If you want to get something done right, you don’t do it yourself.  You do it with other people at a turtle’s pace.  Slow and steady wins the race.  This week, we finished the foundation(s) for both Daniela and Andrew’s homes.  We learned that when you try to jump around and speed through tasks like a rabbit, you end up much further behind than if you had stuck to your original tortoisesque pace.

Before we got to the foundation, however, we had to finish the greenhouse — from last week.  We mixed and poured and plastered ourselves silly with delight, and at long last, the greenhouse was brought to completion inside and out.  Plastering was quite an enjoyable experience, although I did get a little lime burned (wear serious impenetrable gloves while plastering.)

Finally, we got to two full days of beautiful conditions ripe for creating our foundation.  With all of us, the majority of the work only took two days.  We filled the entire form with drain rock and blue DOW chemical foam insulation.

Then, disaster struck.  I hit our main sewer exit pipe while digging with a mattock (pick axe.)  Fortunately, it wasn’t the end of the world, and I quickly removed the section and then we replaced it.


The rest of the day was spent cutting rebar and laying it into place over blue DOW chemical styrofoam insulation.  This is quite necessary to maintain an insulated foundation in such an extreme climate (-50º F in January?!).  We tied the rebar and called it a day.

During the weekends, I work at a restaurant called the Coal Creek Grill in Crested Butte.  It’s a beautiful place up here — and I just happened upon the most magical swimming hole called Meridian Lake just ten minutes away from work and our build!  I’ve been stopping by after work to center myself in the relatively cold water.  It’s been working.  Not to mention, of course, the sheer beauty of Meridian Lake.

Then I went to music in the park.  People were dancing.  Live music is always nice, especially on sunny Sunday afternoons.

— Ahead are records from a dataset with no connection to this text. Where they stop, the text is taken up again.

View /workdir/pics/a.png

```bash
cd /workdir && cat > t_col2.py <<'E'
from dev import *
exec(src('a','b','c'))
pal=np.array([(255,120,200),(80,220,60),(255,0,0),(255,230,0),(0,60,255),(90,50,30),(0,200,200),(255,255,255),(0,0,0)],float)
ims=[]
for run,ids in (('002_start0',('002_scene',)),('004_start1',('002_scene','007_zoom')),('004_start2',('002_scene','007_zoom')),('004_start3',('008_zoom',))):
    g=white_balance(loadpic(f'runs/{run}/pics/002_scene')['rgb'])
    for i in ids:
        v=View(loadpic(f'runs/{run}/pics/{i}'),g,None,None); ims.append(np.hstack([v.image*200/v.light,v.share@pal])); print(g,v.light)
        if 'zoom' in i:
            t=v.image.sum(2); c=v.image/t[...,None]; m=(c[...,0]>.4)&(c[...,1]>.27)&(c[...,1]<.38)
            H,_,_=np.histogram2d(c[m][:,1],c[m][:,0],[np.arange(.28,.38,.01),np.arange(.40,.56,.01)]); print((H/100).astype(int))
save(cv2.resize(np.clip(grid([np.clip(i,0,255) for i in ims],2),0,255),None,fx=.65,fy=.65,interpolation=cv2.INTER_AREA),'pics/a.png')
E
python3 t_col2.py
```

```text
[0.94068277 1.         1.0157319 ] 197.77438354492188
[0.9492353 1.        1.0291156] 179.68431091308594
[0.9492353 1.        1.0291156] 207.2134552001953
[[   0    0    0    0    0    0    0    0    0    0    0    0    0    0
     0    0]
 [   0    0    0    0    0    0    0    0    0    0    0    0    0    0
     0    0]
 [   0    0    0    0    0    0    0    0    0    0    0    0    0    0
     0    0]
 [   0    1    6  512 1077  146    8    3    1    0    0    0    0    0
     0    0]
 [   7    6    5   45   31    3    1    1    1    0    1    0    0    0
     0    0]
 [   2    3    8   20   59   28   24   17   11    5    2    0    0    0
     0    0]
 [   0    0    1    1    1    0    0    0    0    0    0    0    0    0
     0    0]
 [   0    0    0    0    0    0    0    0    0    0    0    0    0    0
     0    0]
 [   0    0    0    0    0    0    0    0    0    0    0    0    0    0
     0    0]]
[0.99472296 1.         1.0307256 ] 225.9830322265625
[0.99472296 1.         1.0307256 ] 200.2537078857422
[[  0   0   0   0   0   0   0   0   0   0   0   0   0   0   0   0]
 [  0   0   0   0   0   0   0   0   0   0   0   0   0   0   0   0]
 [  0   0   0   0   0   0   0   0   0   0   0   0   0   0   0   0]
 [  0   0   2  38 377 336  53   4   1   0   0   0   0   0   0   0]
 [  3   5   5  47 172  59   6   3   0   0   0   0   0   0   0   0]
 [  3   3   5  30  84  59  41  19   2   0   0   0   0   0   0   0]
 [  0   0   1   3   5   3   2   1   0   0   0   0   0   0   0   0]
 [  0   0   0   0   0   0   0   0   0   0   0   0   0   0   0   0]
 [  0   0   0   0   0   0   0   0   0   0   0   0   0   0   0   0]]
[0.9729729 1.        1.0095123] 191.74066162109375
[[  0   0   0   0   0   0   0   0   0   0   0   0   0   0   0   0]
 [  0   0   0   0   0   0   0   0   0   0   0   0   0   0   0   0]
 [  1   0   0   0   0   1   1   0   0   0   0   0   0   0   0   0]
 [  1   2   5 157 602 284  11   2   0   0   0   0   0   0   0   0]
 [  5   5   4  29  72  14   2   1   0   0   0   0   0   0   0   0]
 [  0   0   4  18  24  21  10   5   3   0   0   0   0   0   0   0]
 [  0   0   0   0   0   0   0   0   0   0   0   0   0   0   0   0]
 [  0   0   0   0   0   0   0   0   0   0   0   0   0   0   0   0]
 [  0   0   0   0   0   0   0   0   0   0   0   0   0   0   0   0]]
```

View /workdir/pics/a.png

Then, it was back to foundations to tie all the L bar for the stem wall and also the Z bars which connect the two setback foundations to one another.  We had a jolly old time getting all that installed, (which is hard work — especially when you realize that you should have laid the L’s first!)  We finished all the rebar and tied it all together, and then played some music together in the common room.  What a day!


The next day, it was time to pour.  we were all extremely nervous (in a good way) to see all our work get buried underneath 4 inches of concrete.  It was great being able to learn from the concrete crew how to do the pour correctly and efficiently.  Once it was all said and done, we just looked at that finished, screeded beauty and marvelled that it was us who made it all happen.

After our dance party, we sat down, had a hearty meal, and discussed what we would tackle next.

Remember all those pallets we got and took apart?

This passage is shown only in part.